Human Rights Watch highlight LGBT discrimination in Malaysia

Human Rights Watch have releases a new report saying persistent Malaysian government-sponsored discrimination threatens the rights of lesbian, gay, bisexual, and transgender (LGBT) people in the country.

The 71-page report, “‘I Don’t Want to Change Myself’: Anti-LGBT Conversion Practices, Discrimination, and Violence in Malaysia,” claims that government officials have fostered a hostile climate in which LGBT and gender diverse people face discrimination and punishment because of their sexual orientation or gender identity.

Global watchdog Human Rights Watch and local organisation Justice for Sisters examined how criminal penalties, conversion practices that seek to change people’s sexual orientation or gender identity, and anti-LGBT rhetoric from government officials all undermine LGBT people’s basic rights.

“Malaysia’s current rehabilitation and criminalization approaches to LGBT people are based neither in rights nor evidence,” said Thilaga Sulathireh, co-founder of Justice for Sisters.

“The programs, while framed as compassionate, internalize societal and structural discrimination and foment self-hatred among LGBTQ and gender diverse persons and hostility among the rest of the population.”
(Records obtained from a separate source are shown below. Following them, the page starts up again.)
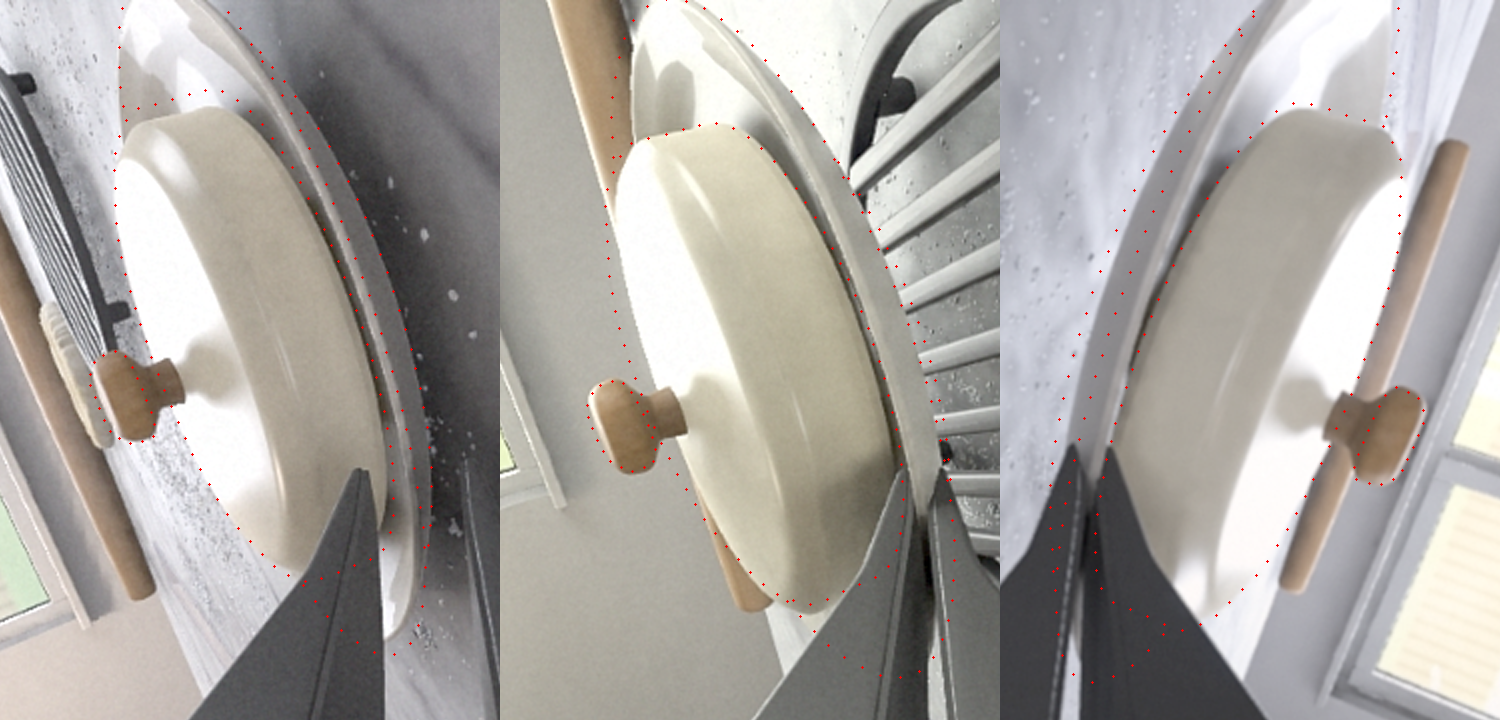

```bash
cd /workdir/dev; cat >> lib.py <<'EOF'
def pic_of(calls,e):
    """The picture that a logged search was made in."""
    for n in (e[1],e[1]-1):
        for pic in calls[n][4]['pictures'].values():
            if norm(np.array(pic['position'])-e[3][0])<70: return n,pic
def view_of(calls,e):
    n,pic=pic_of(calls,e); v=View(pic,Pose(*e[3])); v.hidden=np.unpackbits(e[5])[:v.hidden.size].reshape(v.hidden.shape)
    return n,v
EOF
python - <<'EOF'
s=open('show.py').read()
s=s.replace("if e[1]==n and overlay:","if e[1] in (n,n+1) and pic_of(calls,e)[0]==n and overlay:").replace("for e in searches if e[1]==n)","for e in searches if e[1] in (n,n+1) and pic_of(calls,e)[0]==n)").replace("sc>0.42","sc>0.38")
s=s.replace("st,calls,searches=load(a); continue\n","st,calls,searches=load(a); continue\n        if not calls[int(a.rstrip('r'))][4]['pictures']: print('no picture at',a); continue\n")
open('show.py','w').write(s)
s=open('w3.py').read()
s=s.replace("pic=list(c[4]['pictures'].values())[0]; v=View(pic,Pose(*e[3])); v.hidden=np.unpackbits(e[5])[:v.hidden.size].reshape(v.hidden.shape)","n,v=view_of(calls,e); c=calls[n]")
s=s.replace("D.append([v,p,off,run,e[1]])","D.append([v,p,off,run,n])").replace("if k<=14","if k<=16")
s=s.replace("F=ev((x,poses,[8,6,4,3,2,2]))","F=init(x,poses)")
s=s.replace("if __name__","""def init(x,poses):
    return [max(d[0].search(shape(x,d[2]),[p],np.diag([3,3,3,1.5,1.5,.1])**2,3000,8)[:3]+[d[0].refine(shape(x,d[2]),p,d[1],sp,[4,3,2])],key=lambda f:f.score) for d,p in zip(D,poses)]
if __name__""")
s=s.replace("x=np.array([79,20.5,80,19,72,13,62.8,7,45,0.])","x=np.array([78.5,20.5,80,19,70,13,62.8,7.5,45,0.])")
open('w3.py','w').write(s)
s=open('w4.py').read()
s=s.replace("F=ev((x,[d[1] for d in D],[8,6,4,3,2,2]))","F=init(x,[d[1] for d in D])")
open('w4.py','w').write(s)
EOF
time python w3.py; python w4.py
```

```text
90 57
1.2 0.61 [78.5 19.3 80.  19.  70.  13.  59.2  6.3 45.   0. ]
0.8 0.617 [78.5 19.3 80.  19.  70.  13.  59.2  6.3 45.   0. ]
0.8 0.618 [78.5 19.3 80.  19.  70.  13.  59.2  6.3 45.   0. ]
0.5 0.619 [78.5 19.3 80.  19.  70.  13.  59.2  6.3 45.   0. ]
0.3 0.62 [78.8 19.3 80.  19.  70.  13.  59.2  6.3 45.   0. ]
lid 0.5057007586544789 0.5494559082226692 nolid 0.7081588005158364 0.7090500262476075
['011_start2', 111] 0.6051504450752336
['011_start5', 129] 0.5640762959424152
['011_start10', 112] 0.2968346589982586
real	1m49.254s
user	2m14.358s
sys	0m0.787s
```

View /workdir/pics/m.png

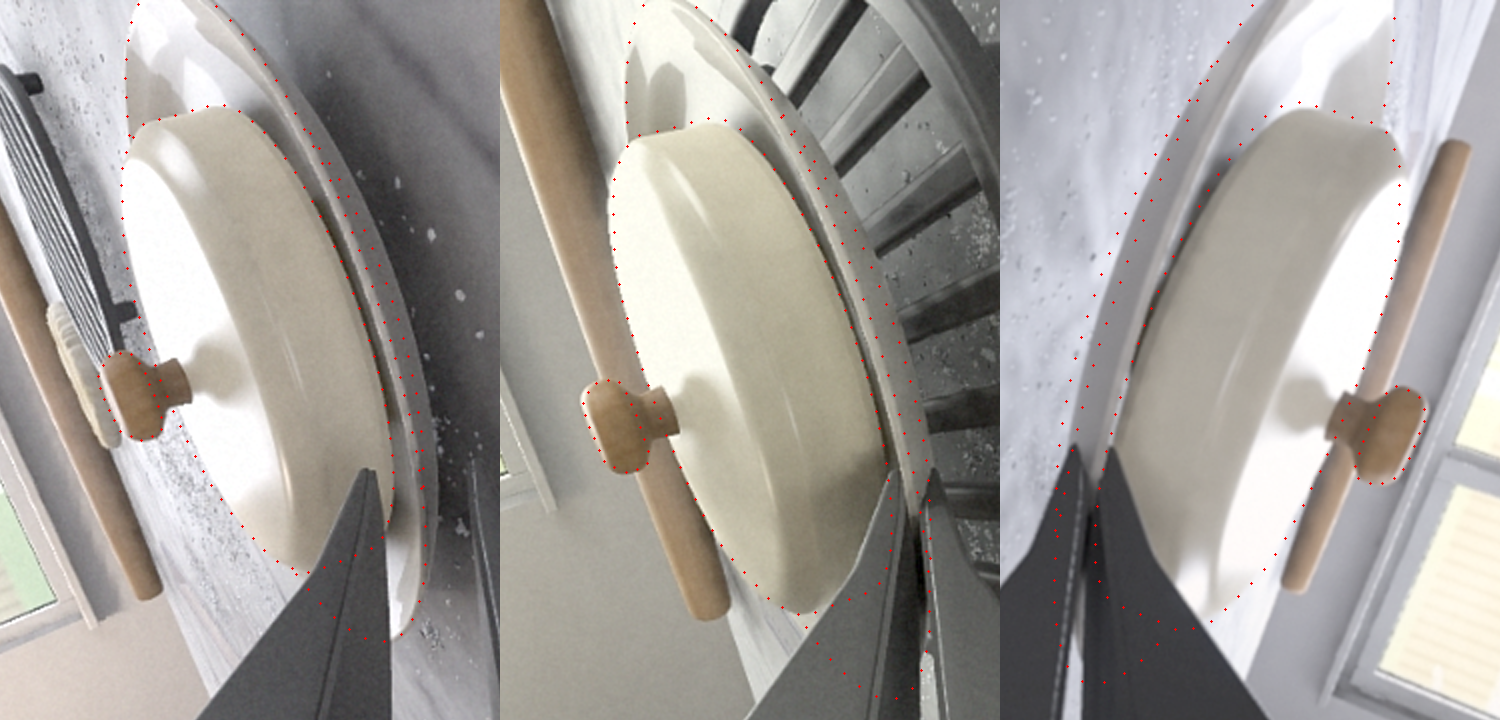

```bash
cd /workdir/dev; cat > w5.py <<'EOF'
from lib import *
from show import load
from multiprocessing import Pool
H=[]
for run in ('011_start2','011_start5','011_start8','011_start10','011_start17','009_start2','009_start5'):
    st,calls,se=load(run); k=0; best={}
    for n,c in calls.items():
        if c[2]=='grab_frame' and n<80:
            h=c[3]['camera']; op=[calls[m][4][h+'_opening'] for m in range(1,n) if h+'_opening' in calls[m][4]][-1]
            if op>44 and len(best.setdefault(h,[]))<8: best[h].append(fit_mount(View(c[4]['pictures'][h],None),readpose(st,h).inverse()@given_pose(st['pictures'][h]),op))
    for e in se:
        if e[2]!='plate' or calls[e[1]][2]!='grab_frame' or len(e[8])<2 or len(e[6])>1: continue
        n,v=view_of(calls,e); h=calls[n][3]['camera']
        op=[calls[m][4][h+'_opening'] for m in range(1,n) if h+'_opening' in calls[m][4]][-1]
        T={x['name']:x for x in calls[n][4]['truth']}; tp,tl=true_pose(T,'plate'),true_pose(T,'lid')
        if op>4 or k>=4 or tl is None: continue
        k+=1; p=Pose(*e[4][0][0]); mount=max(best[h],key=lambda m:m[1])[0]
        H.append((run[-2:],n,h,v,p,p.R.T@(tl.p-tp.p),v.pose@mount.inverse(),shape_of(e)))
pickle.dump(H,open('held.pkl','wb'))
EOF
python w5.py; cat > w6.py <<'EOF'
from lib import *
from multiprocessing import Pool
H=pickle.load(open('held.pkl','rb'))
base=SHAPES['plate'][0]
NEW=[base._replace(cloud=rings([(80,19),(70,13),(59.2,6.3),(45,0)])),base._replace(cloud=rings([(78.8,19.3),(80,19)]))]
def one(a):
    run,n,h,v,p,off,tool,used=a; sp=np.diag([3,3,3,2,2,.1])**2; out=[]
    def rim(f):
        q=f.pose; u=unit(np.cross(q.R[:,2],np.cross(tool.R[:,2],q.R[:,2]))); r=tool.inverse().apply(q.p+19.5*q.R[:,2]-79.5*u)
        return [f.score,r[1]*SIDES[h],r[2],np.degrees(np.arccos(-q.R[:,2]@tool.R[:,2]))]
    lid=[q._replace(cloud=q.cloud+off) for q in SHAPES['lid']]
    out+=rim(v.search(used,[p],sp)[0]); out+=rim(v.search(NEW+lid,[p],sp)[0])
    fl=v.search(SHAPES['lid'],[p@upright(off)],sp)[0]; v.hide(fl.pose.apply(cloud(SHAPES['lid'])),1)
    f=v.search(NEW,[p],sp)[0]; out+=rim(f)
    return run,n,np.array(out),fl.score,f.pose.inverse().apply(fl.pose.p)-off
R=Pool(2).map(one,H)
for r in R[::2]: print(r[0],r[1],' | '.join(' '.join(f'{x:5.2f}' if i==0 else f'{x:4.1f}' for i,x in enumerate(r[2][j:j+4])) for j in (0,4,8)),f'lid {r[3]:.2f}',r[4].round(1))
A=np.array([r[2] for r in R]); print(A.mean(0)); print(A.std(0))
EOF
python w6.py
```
To compile the report researchers interviewed 73 LGBT people in Malaysia between 2018 and 2021, including people living in Kuala Lumpur, Selangor, Negeri Sembilan, Kelantan, Penang, Pahang, and Kedah. The also spoke with journalists, human rights practitioners, lawyers, and others.

Malaysia’s federal penal code punishes oral and anal sex with up to 20 years in prison, with mandatory whipping.

Each state and the federal territories of Kuala Lumpur and Putrajaya also have Sharia – Islamic law – codes in place that typically criminalize same-sex activity as well as gender nonconformity via laws that prohibit “a man posing as a woman.”

The country’s laws against homosexuality can be traced back to it’s time as a British colony. Similar colonial era laws are in place in neighbouring Singapore, but are not regularly enforced.

The report also highlights that religious based conversion practices were regularly reported in their interviews, and that government officials often suggest that LGBT people are responsible for various challenges the country faces. In 2018 a government minister suggested gay people could cause earthquakes.

The researchers found that conversion and suppression practices relating to sexual and gender identity were common experiences among the people they interviewed and it was experiences by people from many different religious groups.

The idea that people can change their sexuality or gender via counselling is also promoted by government ministers, and the government has increased funding to the Islamic religious branch of government who provide retreats to “re-educate” LGBT people about sexuality and gender.

The report also found that transgender people in the country find it difficult to  change their gender on official documents with most requests being rejected.

In 2018 then Prime Minister Mohamad Mahathir declared that LGBT rights would never be accepted in Malaysia, while the following year tourism minister Datuk Mohamaddin Ketapi said there were no gay people in the country.